Закончив, хотя бы вчерне, комедию, Грибоедов решил прочесть ее Вяземскому, надеясь услышать дельные суждения. Князь выразился довольно уклончиво, заметив, что в пьесе нет веселости. Есть ум, есть острота, насмешливость, едкость, даже желчь; есть, здесь и там, бойкие черты карандаша, схватывающего с удивительною верностью и живостью карикатурные сколки. Но это сатира, а не драма; импровизация, а не действие. О комических положениях, столкновениях, нечаянностях нет тут и помина. Один Чацкий, и то против умысла и желания автора, оказывается лицом комическим и смешным, например, когда Софья Павловна под носом его запирает дверь своей комнаты на ключ, чтобы от него отделаться. И все же Вяземский приветствовал комедию Грибоедова — он утверждал, что не только в России, на сценическом безлюдье, но и на другой, гуще населенной сцене, например французской, она была бы блестящим явлением.
По сути он сделал только одно замечание: после падения Молчалина с лошади Чацкий говорил, намекая на излишнее волнение Софьи: «Хотел бы с ним убиться для компаньи». Вяземский счел, что влюбленному не следует употреблять пошлое выражение «для компаньи», а лучше передать его Лизе. Грибоедов согласился и тут же, присев к столу, разделил реплику на две части: «Хотел бы с ним убиться. — Для компаньи?»
Но остальную критику Вяземского он не принял. Вполне естественно, что высокая комедия не особенно смешна — что смешного в мольеровских «Мизантропе» или «Дон Жуане»? А что касается недостатка естественности в действии, «нечаянностей», тут Грибоедов был решительно не согласен — вся пьеса именно и была построена на естественном ходе времени, просто Вяземский понимал это слово иначе: он не видел обдуманной интриги и почитал это недостатком или неумелостью автора. Грибоедов не стал спорить. Он почувствовал, что Москва дала ему все, что могла; теперь надо не отделывать шероховатости и изъяны, а начинать пробивать пьесу к зрителям и читателям. Прежде он думал провести лето в имении Бегичева, как в прошлом году. Но внезапно изменил решение. Бездеятельный летний отдых теперь его не соблазнял.

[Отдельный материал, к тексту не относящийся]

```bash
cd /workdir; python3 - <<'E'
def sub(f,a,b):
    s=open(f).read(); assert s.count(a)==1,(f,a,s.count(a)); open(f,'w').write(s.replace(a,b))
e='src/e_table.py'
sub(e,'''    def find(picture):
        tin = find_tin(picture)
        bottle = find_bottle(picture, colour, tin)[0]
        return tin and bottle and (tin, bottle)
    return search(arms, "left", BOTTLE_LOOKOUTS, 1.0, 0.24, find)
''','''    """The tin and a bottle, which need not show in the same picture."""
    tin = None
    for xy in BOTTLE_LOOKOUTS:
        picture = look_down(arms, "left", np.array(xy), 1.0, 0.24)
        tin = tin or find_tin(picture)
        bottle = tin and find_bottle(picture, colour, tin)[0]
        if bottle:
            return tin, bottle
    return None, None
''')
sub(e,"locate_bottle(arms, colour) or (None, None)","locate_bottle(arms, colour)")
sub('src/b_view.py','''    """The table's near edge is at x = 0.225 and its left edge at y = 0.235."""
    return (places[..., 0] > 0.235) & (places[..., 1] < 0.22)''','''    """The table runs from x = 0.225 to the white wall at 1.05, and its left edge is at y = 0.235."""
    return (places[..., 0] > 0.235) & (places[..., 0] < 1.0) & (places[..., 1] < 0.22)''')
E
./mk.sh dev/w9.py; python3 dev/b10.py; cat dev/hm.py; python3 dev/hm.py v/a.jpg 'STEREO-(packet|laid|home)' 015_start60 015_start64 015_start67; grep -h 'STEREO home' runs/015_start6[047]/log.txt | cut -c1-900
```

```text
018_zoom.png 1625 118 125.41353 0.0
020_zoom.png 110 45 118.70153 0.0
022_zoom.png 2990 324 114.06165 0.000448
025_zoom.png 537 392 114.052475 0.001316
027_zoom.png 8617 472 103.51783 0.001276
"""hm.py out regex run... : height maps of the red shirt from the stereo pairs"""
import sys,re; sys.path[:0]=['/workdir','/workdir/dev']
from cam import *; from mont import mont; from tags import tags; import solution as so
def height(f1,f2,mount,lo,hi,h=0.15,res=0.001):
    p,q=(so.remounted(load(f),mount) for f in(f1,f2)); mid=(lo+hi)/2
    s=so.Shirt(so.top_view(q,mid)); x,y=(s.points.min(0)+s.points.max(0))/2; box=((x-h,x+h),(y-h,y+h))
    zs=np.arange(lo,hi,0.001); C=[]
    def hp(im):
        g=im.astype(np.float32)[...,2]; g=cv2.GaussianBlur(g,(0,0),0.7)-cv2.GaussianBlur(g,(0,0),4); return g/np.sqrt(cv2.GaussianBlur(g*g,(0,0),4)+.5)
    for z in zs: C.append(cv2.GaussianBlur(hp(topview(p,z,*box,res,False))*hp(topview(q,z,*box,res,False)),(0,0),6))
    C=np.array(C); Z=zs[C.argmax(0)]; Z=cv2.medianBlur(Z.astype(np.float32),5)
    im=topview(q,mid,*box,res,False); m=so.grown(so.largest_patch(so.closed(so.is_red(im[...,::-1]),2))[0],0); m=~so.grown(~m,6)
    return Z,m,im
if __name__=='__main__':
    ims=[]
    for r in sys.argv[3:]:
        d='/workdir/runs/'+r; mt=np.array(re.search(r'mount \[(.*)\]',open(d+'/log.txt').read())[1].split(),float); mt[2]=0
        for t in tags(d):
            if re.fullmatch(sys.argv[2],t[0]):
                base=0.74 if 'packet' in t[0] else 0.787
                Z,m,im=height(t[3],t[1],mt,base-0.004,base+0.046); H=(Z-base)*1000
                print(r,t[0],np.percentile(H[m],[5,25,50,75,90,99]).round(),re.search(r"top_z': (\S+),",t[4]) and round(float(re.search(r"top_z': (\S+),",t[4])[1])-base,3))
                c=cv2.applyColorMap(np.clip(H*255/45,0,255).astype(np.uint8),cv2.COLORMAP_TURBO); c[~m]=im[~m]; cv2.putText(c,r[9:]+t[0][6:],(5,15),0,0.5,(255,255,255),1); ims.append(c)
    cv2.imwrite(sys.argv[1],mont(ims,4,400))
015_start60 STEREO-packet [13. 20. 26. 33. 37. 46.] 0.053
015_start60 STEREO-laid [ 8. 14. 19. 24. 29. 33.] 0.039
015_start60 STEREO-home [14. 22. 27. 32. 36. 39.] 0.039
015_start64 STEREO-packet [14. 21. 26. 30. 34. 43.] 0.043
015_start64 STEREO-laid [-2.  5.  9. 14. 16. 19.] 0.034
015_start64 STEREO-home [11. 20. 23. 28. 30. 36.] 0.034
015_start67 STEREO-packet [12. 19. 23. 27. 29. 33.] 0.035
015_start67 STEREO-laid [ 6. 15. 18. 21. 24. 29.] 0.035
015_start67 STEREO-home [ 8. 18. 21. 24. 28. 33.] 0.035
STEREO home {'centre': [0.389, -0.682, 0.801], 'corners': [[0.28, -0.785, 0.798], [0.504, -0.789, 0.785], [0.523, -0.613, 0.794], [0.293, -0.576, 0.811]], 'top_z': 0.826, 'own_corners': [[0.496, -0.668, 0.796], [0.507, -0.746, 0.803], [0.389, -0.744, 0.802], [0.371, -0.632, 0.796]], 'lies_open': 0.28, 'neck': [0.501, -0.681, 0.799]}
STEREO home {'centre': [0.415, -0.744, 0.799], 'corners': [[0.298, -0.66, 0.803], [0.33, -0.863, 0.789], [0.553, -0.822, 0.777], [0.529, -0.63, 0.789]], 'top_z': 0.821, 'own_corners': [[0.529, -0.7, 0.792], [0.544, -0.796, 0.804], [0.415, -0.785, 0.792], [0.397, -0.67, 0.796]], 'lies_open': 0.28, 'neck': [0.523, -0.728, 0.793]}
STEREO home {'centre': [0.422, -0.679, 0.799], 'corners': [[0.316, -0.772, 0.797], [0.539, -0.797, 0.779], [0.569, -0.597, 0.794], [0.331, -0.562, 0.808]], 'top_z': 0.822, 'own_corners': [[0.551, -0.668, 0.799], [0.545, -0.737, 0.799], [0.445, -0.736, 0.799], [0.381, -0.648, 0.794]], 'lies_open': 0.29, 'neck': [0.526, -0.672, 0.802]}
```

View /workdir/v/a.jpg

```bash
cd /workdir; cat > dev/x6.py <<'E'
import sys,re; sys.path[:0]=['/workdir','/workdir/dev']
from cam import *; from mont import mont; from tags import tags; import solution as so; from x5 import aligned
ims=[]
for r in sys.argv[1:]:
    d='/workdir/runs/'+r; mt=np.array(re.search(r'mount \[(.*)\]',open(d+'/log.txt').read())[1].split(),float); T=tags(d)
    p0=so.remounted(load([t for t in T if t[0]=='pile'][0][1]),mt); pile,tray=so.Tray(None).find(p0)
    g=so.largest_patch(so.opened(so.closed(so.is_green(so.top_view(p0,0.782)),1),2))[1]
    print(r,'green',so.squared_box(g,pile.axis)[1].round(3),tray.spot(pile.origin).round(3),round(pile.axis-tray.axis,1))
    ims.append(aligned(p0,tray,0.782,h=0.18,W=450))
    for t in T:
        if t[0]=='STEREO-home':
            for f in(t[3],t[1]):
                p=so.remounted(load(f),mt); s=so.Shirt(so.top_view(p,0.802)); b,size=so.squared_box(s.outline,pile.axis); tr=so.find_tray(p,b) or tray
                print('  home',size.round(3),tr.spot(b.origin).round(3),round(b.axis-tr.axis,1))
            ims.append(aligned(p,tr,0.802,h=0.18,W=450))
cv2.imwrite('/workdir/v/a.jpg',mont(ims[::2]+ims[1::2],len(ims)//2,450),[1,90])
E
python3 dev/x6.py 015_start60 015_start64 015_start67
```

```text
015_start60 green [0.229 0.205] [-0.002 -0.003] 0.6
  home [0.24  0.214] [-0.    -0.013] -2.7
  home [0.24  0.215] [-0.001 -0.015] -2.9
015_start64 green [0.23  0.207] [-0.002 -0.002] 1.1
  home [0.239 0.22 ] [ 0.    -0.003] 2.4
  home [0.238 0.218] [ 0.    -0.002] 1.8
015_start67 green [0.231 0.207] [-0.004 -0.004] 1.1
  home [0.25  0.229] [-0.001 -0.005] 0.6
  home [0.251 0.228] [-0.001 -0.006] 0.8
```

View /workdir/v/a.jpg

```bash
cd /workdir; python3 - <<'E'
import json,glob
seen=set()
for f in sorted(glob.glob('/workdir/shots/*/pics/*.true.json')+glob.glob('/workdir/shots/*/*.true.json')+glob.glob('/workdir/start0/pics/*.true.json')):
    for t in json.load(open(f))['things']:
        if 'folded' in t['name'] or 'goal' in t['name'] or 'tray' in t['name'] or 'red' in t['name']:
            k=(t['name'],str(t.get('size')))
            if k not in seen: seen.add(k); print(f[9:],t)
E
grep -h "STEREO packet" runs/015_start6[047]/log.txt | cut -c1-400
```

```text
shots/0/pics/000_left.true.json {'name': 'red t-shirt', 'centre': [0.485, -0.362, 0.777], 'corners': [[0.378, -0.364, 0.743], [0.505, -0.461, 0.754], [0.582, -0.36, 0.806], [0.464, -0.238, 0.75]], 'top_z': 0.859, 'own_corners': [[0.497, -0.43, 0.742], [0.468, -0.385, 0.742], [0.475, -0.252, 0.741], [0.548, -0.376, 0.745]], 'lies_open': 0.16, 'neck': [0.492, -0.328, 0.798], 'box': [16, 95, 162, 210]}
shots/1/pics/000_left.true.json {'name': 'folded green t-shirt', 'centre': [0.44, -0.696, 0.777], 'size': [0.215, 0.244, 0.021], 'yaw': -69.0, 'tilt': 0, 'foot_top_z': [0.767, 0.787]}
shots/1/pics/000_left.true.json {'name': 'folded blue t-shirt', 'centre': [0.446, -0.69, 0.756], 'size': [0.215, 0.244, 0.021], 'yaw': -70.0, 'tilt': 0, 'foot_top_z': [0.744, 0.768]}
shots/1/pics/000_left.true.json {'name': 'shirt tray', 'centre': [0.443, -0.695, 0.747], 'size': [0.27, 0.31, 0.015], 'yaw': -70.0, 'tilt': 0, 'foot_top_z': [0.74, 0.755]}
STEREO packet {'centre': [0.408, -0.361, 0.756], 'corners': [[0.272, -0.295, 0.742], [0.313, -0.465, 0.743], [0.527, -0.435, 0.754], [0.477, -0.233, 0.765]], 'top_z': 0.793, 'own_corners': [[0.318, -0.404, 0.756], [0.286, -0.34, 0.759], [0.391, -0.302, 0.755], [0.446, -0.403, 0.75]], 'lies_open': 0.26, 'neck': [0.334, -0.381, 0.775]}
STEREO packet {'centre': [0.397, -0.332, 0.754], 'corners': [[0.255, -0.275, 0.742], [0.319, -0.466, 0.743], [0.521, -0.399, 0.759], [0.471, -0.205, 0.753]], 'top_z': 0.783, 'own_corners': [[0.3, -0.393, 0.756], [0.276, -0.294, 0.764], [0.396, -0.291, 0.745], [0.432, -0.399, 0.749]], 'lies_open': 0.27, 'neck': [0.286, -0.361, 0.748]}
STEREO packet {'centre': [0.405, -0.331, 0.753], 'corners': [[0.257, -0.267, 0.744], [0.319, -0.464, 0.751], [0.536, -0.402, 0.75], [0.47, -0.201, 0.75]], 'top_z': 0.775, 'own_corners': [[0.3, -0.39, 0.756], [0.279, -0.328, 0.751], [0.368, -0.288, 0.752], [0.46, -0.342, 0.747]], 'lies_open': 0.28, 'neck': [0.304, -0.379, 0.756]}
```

Прежде он намечал на лето один замысел. Кокошкин, несмотря на неудачу водевиля «Кто брат, кто сестра», по-прежнему считал Грибоедова лучшим (точнее, наиболее оригинальным) московским драматургом. Кокошкин весной 1824 года был в приятнейшем волнении. На Петровской площади главный московский градостроитель О. Бове почти уже завершил великолепное здание нового императорского театра и обещал совершенно его отделать к ближайшему сезону. А рядом купец В. Варгин перепланировал свой дом, намереваясь сдать его в аренду императорской труппе. Честно говоря, Кокошкин не думал, что его актерам необходимы сразу две сцены: огромная сцена в театре Бове и несколько меньшая в доме Варгина. Но раз за постройку платила казна, он не собирался отказываться. Его делом было обеспечить репертуар, причем такой, чтобы наполнить зрителями многоярусную залу Большого, как его сразу стали называть, театра. Московская труппа прежде не использовала столь необъятное пространство, тут требовался иной размах. Директор обратился к Грибоедову с просьбой написать какой-нибудь необычный пролог, которым могли бы открыться первые сезоны либо Большого, либо Малого театра.